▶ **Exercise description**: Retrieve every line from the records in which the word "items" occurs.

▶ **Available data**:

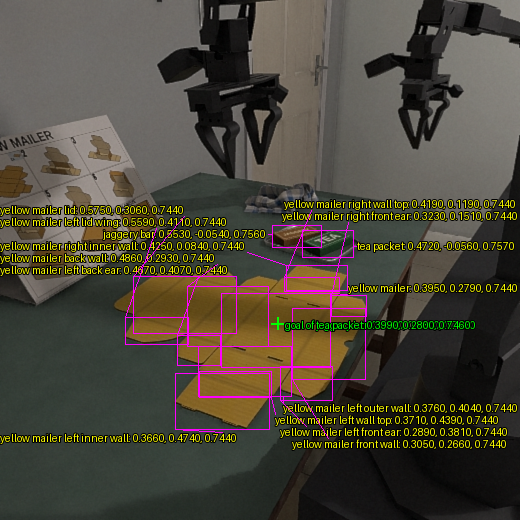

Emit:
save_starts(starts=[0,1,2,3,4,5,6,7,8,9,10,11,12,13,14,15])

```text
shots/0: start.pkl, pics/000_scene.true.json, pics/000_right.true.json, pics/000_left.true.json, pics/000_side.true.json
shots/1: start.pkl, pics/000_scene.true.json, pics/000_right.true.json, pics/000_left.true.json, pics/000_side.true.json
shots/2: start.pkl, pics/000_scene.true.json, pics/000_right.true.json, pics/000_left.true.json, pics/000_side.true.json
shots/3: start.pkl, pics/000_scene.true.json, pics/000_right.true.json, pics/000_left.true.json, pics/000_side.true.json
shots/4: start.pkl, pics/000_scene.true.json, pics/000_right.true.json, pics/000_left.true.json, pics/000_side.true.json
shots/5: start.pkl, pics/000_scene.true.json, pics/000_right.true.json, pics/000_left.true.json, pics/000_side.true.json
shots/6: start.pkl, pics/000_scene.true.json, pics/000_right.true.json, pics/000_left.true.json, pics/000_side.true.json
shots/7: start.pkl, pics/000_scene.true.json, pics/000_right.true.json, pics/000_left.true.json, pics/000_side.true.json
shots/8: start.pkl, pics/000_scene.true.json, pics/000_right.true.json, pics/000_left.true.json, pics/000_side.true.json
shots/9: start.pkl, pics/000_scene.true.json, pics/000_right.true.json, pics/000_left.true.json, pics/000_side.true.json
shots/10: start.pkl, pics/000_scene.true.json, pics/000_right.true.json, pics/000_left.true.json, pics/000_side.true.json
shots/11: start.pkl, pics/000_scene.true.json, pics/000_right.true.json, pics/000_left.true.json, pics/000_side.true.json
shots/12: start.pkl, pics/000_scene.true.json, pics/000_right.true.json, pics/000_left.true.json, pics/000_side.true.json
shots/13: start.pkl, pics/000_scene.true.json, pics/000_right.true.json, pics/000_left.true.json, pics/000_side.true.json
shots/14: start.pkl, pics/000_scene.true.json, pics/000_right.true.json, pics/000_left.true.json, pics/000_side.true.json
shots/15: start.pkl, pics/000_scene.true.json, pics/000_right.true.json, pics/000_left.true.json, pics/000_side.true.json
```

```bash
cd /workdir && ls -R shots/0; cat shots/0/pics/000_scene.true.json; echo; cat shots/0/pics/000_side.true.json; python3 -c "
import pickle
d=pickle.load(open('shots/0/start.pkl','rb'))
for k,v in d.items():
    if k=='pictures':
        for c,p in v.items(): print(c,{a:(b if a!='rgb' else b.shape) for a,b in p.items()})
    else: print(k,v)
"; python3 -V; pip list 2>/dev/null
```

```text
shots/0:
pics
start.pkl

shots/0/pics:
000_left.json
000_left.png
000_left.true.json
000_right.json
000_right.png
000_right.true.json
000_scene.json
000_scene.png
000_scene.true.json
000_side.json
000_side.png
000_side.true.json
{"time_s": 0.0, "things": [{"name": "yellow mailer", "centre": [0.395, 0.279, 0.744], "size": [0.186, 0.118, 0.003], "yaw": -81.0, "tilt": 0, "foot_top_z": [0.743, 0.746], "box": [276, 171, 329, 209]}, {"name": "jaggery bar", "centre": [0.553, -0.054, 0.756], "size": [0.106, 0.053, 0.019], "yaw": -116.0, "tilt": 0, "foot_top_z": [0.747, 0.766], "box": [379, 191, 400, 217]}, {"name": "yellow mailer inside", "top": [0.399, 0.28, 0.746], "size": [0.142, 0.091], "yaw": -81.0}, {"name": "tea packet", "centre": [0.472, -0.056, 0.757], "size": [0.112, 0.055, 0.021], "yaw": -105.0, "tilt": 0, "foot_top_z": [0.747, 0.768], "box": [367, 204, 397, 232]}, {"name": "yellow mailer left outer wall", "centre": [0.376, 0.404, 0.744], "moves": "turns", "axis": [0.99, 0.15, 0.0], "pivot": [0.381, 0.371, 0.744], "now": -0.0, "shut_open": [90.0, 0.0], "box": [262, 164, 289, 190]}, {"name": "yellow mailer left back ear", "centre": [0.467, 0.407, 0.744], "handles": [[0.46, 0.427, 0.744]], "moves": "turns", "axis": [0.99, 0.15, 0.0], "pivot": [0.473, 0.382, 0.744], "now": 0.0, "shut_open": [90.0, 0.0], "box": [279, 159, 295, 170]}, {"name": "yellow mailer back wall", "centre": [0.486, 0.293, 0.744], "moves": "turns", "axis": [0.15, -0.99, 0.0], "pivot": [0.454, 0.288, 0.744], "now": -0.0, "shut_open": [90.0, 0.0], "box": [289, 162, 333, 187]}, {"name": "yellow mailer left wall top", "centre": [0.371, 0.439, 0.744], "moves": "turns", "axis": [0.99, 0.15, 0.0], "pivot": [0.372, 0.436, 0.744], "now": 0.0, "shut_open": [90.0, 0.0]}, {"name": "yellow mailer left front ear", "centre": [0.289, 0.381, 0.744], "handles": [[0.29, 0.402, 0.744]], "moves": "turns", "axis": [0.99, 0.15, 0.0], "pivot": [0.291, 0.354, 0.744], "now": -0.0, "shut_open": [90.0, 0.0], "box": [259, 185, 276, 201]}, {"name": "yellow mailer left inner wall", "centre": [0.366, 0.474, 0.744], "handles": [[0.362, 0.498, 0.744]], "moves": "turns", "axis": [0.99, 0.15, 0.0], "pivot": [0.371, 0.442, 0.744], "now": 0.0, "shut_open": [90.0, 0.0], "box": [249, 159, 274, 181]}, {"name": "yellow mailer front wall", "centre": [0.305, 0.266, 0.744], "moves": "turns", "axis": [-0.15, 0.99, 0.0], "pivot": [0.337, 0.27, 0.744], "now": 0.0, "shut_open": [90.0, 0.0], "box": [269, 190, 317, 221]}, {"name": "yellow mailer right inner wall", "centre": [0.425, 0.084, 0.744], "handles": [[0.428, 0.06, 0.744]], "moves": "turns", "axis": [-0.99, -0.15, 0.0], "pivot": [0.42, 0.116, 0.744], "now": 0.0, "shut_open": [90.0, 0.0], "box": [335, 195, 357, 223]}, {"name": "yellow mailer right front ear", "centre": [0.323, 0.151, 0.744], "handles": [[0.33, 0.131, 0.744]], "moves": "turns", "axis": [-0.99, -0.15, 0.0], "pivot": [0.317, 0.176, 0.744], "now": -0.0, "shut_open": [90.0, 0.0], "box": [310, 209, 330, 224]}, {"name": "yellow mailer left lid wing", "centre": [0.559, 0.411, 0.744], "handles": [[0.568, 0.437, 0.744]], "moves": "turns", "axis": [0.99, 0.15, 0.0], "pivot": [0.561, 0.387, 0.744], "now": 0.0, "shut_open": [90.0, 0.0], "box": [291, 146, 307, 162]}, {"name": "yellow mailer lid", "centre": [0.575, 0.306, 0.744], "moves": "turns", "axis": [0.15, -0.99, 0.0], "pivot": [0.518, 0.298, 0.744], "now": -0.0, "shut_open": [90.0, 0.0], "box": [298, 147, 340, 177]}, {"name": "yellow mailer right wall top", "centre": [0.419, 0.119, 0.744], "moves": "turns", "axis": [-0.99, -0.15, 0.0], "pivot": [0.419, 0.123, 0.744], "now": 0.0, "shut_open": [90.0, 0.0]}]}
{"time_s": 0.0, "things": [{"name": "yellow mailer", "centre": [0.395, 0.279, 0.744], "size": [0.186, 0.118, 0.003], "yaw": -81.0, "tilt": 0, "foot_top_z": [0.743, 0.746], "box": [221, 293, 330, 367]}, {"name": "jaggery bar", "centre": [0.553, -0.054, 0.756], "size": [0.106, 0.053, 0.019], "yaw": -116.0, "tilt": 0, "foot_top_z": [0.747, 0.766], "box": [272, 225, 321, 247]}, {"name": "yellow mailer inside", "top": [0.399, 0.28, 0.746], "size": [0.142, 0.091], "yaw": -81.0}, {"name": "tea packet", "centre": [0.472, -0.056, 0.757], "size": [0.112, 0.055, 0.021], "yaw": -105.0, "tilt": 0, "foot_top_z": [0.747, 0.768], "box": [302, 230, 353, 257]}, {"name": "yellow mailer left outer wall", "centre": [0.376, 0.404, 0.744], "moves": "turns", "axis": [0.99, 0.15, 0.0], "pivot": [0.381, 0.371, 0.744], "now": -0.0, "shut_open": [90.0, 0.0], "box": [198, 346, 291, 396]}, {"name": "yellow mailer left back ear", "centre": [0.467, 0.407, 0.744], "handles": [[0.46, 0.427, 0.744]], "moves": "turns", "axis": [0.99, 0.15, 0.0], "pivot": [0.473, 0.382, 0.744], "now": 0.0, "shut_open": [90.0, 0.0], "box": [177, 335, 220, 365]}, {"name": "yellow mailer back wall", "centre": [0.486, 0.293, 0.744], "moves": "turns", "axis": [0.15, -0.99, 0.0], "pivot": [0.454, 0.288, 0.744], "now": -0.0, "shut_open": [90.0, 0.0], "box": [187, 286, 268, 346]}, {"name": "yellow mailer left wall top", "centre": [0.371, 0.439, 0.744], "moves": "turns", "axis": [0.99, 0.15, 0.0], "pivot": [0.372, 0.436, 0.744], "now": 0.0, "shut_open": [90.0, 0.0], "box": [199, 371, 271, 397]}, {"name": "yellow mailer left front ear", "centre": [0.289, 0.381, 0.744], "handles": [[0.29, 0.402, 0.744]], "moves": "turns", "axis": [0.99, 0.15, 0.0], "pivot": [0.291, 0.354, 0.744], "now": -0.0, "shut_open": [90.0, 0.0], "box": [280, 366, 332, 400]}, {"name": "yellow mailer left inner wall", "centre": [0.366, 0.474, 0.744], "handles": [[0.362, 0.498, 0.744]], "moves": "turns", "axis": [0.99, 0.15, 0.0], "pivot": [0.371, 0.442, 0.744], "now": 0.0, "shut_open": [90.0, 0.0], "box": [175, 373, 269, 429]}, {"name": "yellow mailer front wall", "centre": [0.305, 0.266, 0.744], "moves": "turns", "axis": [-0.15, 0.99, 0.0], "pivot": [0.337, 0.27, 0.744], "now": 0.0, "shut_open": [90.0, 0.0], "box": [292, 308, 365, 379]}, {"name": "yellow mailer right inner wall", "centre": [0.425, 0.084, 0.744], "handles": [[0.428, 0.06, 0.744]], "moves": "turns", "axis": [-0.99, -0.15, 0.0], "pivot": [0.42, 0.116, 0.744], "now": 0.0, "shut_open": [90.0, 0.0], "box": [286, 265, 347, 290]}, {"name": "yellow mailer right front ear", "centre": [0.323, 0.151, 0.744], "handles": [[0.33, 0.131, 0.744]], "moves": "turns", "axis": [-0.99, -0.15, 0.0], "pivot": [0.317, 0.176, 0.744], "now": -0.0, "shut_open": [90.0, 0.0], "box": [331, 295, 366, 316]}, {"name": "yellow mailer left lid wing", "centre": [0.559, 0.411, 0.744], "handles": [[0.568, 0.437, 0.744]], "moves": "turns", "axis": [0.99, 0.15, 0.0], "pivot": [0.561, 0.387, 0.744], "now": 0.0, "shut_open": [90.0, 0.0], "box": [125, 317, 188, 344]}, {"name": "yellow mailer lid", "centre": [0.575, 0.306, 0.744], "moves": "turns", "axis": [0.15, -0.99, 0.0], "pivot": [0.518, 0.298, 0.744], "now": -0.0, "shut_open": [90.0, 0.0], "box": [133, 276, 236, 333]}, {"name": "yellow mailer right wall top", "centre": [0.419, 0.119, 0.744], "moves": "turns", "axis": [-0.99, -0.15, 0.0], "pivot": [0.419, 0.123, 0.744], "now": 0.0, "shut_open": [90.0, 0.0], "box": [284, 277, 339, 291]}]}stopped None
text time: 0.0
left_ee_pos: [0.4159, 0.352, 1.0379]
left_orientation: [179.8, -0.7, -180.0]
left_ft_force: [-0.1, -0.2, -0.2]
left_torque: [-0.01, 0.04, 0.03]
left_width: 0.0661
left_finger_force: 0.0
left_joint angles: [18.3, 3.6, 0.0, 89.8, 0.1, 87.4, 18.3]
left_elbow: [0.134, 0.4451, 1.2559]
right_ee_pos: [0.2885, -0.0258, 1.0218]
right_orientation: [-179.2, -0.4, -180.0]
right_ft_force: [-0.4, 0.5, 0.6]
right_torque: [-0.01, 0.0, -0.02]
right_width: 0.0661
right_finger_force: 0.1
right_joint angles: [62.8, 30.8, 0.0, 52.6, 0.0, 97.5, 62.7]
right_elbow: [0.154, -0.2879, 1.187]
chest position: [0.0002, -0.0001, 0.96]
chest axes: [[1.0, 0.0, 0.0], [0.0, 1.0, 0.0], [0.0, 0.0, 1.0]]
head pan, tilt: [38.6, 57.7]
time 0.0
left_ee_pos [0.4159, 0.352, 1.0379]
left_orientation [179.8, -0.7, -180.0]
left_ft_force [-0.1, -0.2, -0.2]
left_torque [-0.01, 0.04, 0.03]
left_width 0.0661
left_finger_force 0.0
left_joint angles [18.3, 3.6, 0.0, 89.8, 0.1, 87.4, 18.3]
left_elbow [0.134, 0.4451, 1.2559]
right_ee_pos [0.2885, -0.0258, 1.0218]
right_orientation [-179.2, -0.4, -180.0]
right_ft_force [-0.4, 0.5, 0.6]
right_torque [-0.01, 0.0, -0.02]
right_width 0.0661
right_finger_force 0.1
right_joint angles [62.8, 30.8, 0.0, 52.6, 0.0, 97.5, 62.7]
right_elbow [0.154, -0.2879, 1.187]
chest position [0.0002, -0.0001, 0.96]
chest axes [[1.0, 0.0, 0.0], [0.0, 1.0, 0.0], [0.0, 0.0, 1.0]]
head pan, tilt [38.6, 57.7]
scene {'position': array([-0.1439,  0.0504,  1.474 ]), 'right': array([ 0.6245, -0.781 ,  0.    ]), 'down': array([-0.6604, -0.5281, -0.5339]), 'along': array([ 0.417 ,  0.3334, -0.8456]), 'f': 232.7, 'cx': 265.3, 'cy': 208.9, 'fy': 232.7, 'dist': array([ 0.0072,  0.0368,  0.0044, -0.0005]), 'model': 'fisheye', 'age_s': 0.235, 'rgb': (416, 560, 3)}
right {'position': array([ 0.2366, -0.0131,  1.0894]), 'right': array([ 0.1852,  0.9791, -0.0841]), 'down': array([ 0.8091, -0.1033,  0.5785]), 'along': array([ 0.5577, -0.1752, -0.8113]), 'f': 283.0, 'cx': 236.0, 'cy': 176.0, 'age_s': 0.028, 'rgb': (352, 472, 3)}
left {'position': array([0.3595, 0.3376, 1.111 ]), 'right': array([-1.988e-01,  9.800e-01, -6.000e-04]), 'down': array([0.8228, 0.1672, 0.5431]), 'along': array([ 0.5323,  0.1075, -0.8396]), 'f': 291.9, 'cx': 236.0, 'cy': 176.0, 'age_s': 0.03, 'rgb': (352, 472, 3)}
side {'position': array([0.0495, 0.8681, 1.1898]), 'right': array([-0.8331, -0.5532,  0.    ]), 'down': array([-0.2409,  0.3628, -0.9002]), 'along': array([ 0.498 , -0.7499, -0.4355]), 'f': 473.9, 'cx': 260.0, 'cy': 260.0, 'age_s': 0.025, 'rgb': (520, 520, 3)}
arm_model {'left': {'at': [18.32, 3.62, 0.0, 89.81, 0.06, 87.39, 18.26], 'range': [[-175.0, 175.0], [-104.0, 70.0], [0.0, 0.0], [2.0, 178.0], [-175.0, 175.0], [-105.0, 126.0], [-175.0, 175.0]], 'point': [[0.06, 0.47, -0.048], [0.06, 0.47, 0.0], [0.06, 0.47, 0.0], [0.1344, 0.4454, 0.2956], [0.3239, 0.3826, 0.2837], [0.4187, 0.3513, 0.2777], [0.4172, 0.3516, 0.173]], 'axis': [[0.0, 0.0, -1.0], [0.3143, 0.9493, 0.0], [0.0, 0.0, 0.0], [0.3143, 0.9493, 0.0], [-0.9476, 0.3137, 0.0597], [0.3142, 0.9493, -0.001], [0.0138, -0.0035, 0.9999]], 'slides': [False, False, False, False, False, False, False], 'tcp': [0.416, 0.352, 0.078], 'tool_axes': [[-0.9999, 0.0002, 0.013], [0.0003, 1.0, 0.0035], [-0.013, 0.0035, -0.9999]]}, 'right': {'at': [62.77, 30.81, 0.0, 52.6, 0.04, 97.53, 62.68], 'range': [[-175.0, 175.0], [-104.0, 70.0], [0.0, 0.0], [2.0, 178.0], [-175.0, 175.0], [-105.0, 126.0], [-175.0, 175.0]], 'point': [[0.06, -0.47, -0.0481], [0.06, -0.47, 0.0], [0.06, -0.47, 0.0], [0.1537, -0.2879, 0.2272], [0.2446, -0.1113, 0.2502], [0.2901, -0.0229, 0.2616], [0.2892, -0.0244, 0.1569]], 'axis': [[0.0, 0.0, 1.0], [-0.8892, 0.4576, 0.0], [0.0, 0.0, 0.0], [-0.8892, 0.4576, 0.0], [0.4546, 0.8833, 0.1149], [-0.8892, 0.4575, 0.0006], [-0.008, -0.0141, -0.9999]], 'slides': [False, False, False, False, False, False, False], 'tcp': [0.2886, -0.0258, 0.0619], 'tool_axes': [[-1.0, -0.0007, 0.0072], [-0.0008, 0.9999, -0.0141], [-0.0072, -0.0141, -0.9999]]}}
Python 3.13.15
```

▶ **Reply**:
for k,v in d.items():
        for c,p in v.items(): print(c,{a:(b if a!='rgb' else b.shape) for a,b in p.items()})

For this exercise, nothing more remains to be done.